还有就是关于 人们不愿 谈论他们所犯的最糟糕的错误一事。 在我的节目《白袍魔艺》中， 我已经会习惯性地说：“这是我最糟糕的错误”。 我会对从急救医士 到心脏外科首席医师的每个人这么说： “这是我最糟糕的错误，如是，如是。” 然后我会把麦克风递给他们，问：“你呢?” 此时他们的瞳孔会放大， 他们会退却。
And their pupils would dilate, they would recoil, then they would look down and swallow hard and start to tell me their stories. They want to tell their stories. They want to share their stories. They want to be able to say, "Look, don't make the same mistake I did." What they need is an environment to be able to do that. What they need is a redefined medical culture. And it starts with one physician at a time.
然后他们会看着地上，猛吞着口水 并开始向我倾诉他们的故事。 他们想说他们的故事，他们也想分享他们的故事。 他们想能够说： “听着，别犯和我一样的错。” 他们只是需要一个场合来吐露心声。 他们需要的是一个重新定义的医学文化， 从一位又一位个别的医生开始。

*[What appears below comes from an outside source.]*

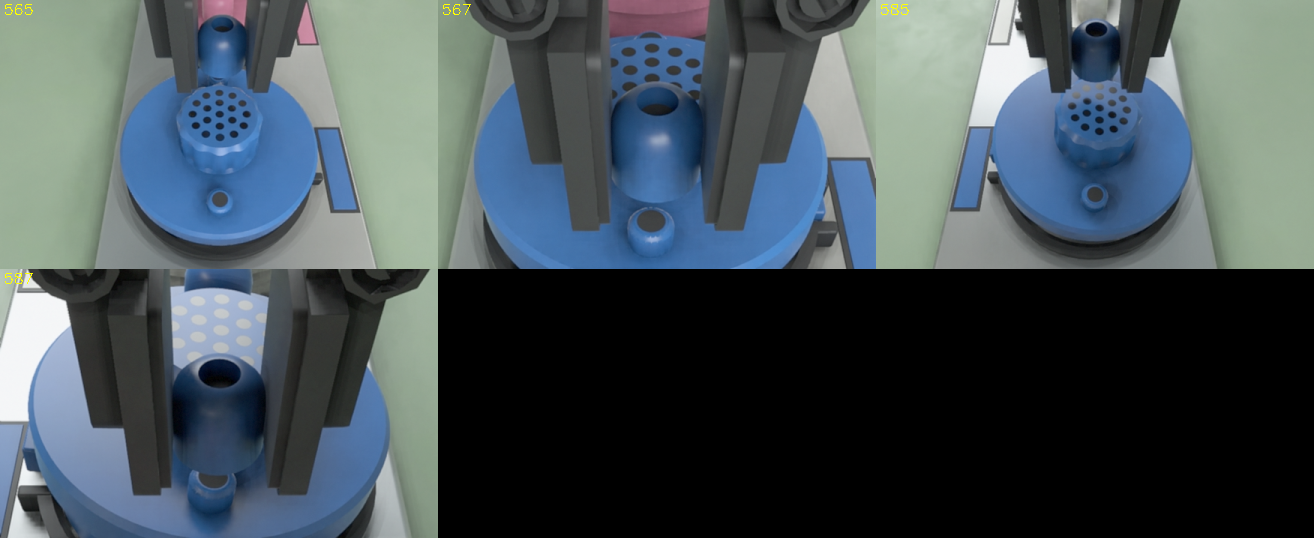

The redefined physician is human, knows she's human, accepts it, isn't proud of making mistakes, but strives to learn one thing from what happened that she can teach to somebody else. She shares her experience with others. She's supportive when other people talk about their mistakes. And she points out other people's mistakes, not in a gotcha way, but in a loving, supportive way so that everybody can benefit.
重新定义过的医生也是人类， 明白她自己是人， 并接受这个事实。她并不觉得犯错误是光荣的， 却可以 从其中学习 并教于他人。 她会与他人分享她的经验， 并在别人谈论自己过错的时候给于支持。 她不会有一种落井下石的心态， 而会以一种 可以让每个人都从中受惠的关怀，了解的方式 来指出他人的错误。
And she works in a culture of medicine that acknowledges that human beings run the system, and when human beings run the system, they will make mistakes from time to time. So the system is evolving to create backups that make it easier to detect those mistakes that humans inevitably make and also fosters in a loving, supportive way places where everybody who is observing in the health care system can actually point out things that could be potential mistakes and is rewarded for doing so, and especially people like me, when we do make mistakes, we're rewarded for coming clean.
而她所工作的医学文化 承认 整个体系是由人在运作， 而当人在运作一个体系的时候，时不时地错误在所难免。 这样系统才可以不断地进化改革， 产生可以让人更加容易察觉 这些无法避免的错误的 补救方案。 与此同时，我们可以培养一个热心关怀的工作环境， 鼓励每一位 在观察我们的 医疗系统的人 随时指出一些潜在的错误。 尤其是鼓励像我一样的人，当我们犯错后， 我们可以去正面面对并加以改正。
My name is Brian Goldman. I am a redefined physician. I'm human. I make mistakes. I'm sorry about that, but I strive to learn one thing that I can pass on to other people. I still don't know what you think of me, but I can live with that.
我是布莱恩.高德曼， 我是一位重新定义后的医生。 我是一个人类，我也会犯错。 我为此感到抱歉， 但我会尽力从中学习 并教于他人。 我仍然不知各位如何看待我， 但我想我对此可以接受。
And let me close with three words of my own: I do remember.